Guinara: The Parable of the stereotypes

IN OUR local government units, salaries can get the biggest chunk of budgets that leave little for actual services. I’ve heard that the rich LGUs, or those in the first- to third-class brackets, are permitted to allocate up to about 45 percent of their annual budgets for salaries. However, the poor LGUs, those in the fourth to sixth class brackets, are allowed around 55-percent salary cap in their budgets.

And even with scanty budget, many LGUs can qualify to be a department of public works and highways with their priorities as contract is the buzzword and infrastructure is the password to easy approval from authorities. How much of what is left then is channeled to social services and operating expenses of service agencies? It may be worth a peek into your own LGU budgets. Contrary to local experience, provision of social welfare, health care and education and culture services easily add up to around 70 percent of municipal expenditures in Finland. And I will qualify that: services that are client/patient-centered and of high quality.

I appreciated fully the integration and inclusiveness of the service facility when we visited the Hippos Day Care Center. A certain ratio for teachers and social workers to children is observed. It was a regular daycare center but children with special needs are accommodated there. Even a boy breathing through a tracheostomy tube was playing with a (healthier) kid. A calm girl with cerebral palsy occasionally twitching to the rhythm of her favorite children’s music was in the same institution as children who were wired and energetic. They had educational materials all over, a small stage for theater plays, many rooms to experience variety of fun and learning, toys and a wide playground for the kids to enjoy childhood.

Children, both restful and restless, were in harmony and gaiety. In here, kids may grow up to be more aware of physically challenged people and become sensitive to their conditions, not to endow pity but acceptance and understanding. It made me wonder how the kids in my neighborhood feel in our shanty-looking daycare with a capable but overworked daycare teacher and no playground to enjoy. They may be enjoying as innocent kids doing daycare activities but we all know of course, they deserve better and more.

That afternoon, we went to the university hospital maternity ward. I was surprised that the maternity beds didn’t have stirrups as each bed in our training hospital did. Lithotomy position was still the common positioning for the women, but maybe the birthing beds can just be adjusted for the mother’s ease. I asked though if the mothers were allowed to give birth in positions other than supine. A midwife said the mother’s comfort is considered, some give birth standing or kneeling (or polvistua in Finnish). (While nurses are common assistants in the obstetric ward for us, there it would be the midwives who actually finish nursing degrees for 3 years and continue on to midwifery for another 1.5 years.) Husbands are allowed to be in the maternity room to provide support to the wife. The atmosphere is tailored to the patient’s reassurance.

In healthcare institutions, there is a patient ombudsman who informs the patients of their rights and assists in complaints and succors the patient in times of health professional negligence.

On coming to Finland, we heard about stereotyped traits of the Finns: reserved, cold, emotionless, and boring; while we Filipinos bask in positive stereotypes of being sociable, friendly, accommodating, hospitable, and caring.
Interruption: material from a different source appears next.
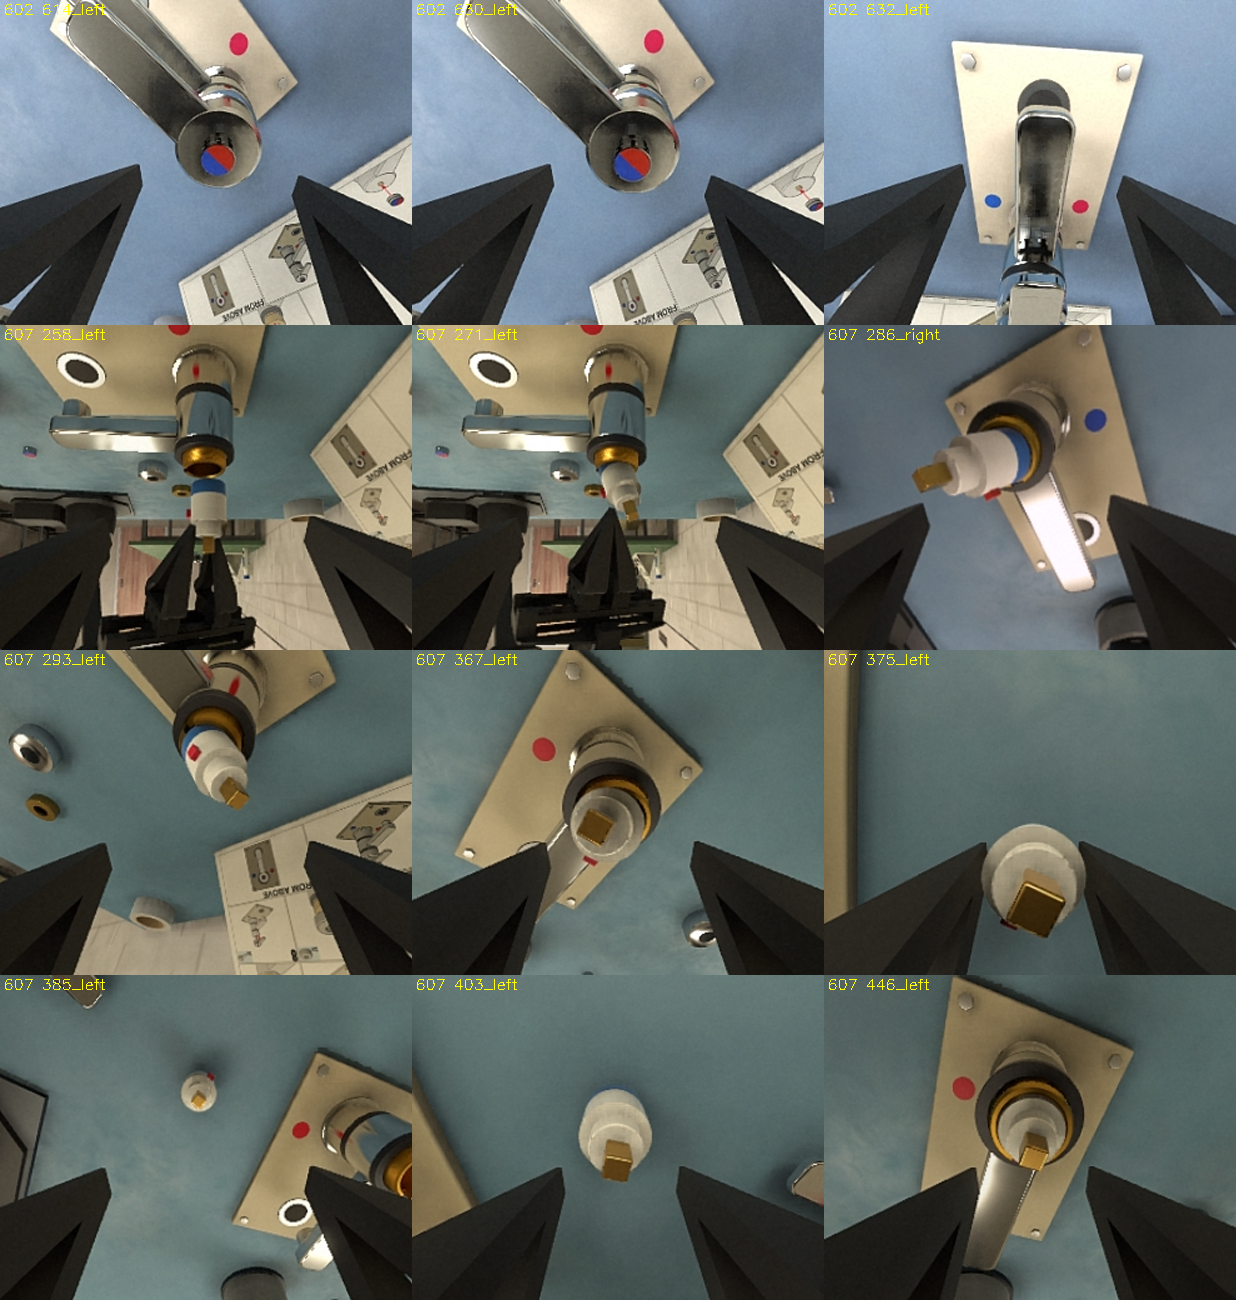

But when we look at our service institutions and services rendered, we may see the complete opposite. Ironically, of all places, hospitality is sometimes hard to find in our hospitals where many complaints arise. And all the while the Filipinos who are stereotyped to be warm, friendly and caring find it hard to be so in acknowledged and supposed service-oriented institutions. Our overwhelming cultural values in relating with others do not traverse our formal selves. But when foreigners are encountered, our best again is shown. Sadly.

If only we radiate integrity and be who we are, consistently caring and warm not only outside the workplace but also at work, not only in informal settings but also in formal, not only to foreigners but most specially to fellow Filipinos, then more Filipinos will be happily healthier and rightly served.

The Finns stereotyped to be cold and emotionless aren’t so in service institutions that we visited. And the systems installed in these institutions are so responsive to patients or clients, constantly reinvented, to make sure the best services are rendered efficiently.

It may be better to be stereotyped negatively but in actual situations proven wrong and looked up for high quality and client-centered services than stereotyped positively but in actual situations looked down as otherwise.

We have the values deep inside us. We just have to be true to ourselves. Always and everywhere.